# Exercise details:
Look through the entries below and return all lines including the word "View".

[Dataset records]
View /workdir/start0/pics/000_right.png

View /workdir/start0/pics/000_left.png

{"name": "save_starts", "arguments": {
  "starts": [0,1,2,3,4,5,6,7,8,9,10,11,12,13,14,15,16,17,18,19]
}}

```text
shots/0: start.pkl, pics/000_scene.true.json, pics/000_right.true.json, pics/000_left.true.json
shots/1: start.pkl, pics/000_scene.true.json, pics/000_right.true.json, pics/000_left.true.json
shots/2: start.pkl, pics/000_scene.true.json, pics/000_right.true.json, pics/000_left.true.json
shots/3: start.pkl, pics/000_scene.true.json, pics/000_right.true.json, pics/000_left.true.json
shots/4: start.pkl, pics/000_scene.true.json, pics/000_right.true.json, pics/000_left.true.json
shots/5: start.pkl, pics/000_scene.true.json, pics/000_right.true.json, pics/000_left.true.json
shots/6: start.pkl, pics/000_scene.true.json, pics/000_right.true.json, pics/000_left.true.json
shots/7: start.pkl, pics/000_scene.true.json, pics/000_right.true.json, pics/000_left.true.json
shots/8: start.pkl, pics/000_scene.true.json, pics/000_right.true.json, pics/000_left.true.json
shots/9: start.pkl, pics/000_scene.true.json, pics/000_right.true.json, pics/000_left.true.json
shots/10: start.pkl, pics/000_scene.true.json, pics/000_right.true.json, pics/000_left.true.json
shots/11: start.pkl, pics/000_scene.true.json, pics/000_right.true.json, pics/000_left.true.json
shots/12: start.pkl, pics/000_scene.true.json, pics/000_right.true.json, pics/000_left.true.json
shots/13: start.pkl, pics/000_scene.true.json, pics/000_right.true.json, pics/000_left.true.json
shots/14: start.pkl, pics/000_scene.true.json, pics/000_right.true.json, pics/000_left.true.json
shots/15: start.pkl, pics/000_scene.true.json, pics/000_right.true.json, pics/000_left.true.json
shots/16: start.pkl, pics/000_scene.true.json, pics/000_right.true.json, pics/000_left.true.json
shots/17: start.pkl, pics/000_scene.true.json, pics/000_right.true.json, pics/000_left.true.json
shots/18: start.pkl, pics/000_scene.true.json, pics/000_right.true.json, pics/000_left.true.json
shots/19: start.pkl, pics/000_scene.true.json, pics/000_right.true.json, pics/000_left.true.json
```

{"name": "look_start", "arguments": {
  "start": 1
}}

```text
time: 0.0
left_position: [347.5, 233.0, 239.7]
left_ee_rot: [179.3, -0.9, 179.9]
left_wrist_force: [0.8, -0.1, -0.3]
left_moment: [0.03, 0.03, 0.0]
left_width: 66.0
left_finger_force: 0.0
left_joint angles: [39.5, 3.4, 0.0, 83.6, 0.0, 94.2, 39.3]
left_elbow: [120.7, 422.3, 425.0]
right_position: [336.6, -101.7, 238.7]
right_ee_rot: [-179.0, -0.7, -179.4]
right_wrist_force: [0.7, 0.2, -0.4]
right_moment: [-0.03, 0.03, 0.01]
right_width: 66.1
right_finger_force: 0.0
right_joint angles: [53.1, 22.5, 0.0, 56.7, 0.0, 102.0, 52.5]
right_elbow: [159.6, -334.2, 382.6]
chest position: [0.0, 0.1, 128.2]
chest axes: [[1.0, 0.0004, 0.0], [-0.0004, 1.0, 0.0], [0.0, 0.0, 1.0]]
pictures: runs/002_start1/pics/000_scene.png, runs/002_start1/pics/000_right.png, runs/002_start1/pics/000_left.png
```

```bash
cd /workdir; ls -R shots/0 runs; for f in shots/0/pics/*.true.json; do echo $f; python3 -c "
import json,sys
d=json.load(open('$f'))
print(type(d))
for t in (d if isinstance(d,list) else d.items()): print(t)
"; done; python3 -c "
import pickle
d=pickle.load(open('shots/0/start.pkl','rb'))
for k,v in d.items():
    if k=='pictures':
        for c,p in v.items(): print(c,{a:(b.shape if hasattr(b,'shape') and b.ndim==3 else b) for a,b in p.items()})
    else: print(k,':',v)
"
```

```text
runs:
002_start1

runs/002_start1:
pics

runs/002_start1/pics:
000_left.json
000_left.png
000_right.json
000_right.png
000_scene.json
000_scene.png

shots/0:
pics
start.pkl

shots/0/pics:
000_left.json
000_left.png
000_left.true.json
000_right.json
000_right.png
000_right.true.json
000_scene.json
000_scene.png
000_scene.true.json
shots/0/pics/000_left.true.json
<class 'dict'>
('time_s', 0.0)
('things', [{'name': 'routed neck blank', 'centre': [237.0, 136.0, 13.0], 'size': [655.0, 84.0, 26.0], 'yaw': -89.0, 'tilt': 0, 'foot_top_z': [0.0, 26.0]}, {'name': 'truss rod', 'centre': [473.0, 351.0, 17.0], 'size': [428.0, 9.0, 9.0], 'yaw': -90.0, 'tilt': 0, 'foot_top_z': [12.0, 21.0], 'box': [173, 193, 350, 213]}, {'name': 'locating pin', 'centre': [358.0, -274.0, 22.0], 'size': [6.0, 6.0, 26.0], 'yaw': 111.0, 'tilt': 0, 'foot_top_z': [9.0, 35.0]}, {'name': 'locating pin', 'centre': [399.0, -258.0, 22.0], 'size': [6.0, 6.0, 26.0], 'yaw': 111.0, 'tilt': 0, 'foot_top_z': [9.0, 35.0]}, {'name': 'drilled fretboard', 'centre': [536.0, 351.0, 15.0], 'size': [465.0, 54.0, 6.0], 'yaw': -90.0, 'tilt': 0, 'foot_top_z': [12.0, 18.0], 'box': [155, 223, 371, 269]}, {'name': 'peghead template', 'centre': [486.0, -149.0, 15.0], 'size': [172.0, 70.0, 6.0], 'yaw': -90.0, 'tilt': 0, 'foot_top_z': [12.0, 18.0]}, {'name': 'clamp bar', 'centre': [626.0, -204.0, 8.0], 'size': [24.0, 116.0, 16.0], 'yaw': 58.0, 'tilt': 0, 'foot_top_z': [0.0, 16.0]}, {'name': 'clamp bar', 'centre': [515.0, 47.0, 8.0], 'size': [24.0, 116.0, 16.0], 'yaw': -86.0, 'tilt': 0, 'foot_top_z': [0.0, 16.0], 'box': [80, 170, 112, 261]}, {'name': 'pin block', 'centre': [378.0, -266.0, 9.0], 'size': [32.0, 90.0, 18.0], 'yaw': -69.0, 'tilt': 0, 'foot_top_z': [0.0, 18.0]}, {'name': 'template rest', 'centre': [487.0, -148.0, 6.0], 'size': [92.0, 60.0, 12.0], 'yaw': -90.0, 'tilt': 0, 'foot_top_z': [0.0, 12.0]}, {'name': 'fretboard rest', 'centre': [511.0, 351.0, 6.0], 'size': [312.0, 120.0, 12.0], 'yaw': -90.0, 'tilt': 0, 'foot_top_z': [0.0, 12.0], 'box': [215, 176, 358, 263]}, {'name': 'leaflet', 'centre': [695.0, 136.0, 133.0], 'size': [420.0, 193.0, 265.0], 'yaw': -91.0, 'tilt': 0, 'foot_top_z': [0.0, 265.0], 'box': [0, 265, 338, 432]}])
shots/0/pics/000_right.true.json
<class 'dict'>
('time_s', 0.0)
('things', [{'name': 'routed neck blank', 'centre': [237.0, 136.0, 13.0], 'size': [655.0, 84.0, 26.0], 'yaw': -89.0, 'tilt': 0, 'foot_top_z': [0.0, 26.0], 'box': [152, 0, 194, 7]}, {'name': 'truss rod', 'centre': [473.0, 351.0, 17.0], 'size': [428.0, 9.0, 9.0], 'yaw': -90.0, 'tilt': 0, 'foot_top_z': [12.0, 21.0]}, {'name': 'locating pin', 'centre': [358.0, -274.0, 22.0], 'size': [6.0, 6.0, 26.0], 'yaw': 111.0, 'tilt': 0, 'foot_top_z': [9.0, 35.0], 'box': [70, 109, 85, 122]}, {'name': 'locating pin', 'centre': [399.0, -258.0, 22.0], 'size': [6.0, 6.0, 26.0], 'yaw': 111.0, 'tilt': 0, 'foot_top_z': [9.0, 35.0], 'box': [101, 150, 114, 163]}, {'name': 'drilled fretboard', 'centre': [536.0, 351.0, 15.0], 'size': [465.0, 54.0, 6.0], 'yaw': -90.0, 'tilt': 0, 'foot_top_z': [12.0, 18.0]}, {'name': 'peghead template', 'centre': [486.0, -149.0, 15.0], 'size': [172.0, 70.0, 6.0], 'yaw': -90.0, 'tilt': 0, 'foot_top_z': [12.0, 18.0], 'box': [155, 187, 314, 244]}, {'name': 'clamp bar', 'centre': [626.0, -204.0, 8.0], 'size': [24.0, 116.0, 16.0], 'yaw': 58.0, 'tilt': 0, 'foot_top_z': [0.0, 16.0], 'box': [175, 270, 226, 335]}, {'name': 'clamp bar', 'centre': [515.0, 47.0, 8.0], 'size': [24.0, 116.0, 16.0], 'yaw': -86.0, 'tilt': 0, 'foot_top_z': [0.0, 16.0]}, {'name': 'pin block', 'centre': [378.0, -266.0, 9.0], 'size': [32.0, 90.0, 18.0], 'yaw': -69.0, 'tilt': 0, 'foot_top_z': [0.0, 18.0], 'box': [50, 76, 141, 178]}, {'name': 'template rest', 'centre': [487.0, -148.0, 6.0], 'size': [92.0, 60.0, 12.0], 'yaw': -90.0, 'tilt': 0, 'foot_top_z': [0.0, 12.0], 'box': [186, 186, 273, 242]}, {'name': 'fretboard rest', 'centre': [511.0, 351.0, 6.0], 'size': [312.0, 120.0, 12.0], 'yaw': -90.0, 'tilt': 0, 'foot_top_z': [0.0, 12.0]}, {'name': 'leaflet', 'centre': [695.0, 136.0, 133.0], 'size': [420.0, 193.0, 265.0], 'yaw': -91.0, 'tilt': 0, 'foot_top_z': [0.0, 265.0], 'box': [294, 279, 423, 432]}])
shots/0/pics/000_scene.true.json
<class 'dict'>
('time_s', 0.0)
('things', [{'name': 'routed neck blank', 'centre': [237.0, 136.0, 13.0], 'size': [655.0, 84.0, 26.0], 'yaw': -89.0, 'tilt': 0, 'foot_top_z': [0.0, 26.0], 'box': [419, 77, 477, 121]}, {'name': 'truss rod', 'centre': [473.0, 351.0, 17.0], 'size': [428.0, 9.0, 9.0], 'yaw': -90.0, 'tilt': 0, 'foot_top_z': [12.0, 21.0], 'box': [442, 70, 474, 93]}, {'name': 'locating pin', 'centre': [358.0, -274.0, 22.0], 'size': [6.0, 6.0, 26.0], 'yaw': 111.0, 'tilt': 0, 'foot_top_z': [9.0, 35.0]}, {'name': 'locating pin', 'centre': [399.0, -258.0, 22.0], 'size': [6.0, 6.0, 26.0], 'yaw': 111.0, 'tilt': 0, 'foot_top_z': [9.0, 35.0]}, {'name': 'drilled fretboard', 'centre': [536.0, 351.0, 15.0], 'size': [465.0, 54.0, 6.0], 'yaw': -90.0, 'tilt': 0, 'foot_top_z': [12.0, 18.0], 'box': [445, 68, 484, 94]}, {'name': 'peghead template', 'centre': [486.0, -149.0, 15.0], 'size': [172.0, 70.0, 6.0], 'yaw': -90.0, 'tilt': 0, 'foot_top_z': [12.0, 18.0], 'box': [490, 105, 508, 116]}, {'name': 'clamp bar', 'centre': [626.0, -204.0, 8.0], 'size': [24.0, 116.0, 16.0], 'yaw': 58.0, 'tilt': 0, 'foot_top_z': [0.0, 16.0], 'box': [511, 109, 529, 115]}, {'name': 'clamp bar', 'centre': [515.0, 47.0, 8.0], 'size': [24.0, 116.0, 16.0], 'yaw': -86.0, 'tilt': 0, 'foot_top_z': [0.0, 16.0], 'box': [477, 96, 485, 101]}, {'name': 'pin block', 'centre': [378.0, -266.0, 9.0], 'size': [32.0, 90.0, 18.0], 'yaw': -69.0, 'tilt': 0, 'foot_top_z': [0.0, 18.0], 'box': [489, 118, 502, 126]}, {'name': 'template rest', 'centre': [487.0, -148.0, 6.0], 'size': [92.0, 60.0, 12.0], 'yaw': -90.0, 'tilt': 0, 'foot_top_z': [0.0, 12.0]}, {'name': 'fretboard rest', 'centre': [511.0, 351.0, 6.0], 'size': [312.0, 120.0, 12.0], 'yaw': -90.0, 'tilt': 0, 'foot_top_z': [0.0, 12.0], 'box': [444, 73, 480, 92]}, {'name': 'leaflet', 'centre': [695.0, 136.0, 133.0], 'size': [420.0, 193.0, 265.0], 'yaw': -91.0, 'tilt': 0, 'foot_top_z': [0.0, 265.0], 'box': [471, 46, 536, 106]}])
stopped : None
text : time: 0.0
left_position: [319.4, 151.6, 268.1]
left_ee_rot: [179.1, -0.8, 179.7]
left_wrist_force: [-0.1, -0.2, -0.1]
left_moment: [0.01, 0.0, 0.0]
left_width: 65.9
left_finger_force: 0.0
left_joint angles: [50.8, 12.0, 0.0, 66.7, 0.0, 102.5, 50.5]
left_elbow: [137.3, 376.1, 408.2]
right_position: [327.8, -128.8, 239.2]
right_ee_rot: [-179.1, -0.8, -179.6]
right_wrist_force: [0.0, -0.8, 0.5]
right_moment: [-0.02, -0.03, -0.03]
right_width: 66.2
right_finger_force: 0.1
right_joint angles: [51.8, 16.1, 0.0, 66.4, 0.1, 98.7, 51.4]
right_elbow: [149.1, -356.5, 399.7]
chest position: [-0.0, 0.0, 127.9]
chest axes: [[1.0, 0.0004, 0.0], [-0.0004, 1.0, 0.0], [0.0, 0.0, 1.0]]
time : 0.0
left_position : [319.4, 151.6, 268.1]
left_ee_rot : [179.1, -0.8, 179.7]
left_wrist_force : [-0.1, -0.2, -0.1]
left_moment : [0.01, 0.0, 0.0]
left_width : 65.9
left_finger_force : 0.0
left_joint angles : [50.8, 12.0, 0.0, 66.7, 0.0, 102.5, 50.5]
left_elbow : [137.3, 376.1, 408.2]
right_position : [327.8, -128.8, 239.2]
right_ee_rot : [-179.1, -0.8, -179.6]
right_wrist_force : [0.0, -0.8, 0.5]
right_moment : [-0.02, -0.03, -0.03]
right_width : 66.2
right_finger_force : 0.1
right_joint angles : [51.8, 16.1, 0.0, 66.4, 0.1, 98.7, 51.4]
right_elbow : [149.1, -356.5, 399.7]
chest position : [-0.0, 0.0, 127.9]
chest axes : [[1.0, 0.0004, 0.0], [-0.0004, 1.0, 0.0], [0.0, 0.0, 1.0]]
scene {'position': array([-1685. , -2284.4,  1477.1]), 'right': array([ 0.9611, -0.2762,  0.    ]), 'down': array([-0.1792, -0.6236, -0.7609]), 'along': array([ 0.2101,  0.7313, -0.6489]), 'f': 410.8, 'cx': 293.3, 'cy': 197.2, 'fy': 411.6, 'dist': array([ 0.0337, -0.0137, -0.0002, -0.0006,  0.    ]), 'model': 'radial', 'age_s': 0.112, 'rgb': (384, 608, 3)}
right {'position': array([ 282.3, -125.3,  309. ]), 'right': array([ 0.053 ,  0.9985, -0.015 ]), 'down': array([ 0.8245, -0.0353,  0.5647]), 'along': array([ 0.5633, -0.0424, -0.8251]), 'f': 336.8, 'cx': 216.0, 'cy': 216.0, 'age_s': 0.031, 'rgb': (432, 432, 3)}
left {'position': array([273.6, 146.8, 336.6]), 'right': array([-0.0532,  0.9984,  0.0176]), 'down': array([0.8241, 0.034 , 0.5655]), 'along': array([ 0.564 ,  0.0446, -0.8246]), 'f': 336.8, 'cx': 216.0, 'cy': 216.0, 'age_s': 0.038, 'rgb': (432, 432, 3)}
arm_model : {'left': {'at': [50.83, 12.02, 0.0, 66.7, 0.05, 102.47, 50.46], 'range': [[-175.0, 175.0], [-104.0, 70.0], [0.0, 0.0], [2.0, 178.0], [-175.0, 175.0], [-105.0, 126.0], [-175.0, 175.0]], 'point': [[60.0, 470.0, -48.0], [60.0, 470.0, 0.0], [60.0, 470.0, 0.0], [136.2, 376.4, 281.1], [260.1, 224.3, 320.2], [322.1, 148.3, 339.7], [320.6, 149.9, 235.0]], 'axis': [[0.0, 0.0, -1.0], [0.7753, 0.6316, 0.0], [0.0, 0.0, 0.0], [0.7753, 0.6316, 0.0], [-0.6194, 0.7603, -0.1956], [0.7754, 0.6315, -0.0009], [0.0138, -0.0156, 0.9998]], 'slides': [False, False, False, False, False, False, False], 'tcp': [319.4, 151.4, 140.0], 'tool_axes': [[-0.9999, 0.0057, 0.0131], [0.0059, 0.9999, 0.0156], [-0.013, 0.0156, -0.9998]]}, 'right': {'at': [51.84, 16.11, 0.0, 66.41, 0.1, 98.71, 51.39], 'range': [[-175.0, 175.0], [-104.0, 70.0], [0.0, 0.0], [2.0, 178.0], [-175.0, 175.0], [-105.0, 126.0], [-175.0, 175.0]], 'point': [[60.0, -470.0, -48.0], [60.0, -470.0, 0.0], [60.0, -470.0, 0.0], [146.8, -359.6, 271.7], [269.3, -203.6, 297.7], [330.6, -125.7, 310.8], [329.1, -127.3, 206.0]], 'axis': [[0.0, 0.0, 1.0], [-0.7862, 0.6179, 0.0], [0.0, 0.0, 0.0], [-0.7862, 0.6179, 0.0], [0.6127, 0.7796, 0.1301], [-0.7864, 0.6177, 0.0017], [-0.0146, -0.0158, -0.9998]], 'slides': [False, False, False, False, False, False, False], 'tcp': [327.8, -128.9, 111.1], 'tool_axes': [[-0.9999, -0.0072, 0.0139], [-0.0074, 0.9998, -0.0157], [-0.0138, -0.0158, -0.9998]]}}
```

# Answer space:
View /workdir/start0/pics/000_right.png
View /workdir/start0/pics/000_left.png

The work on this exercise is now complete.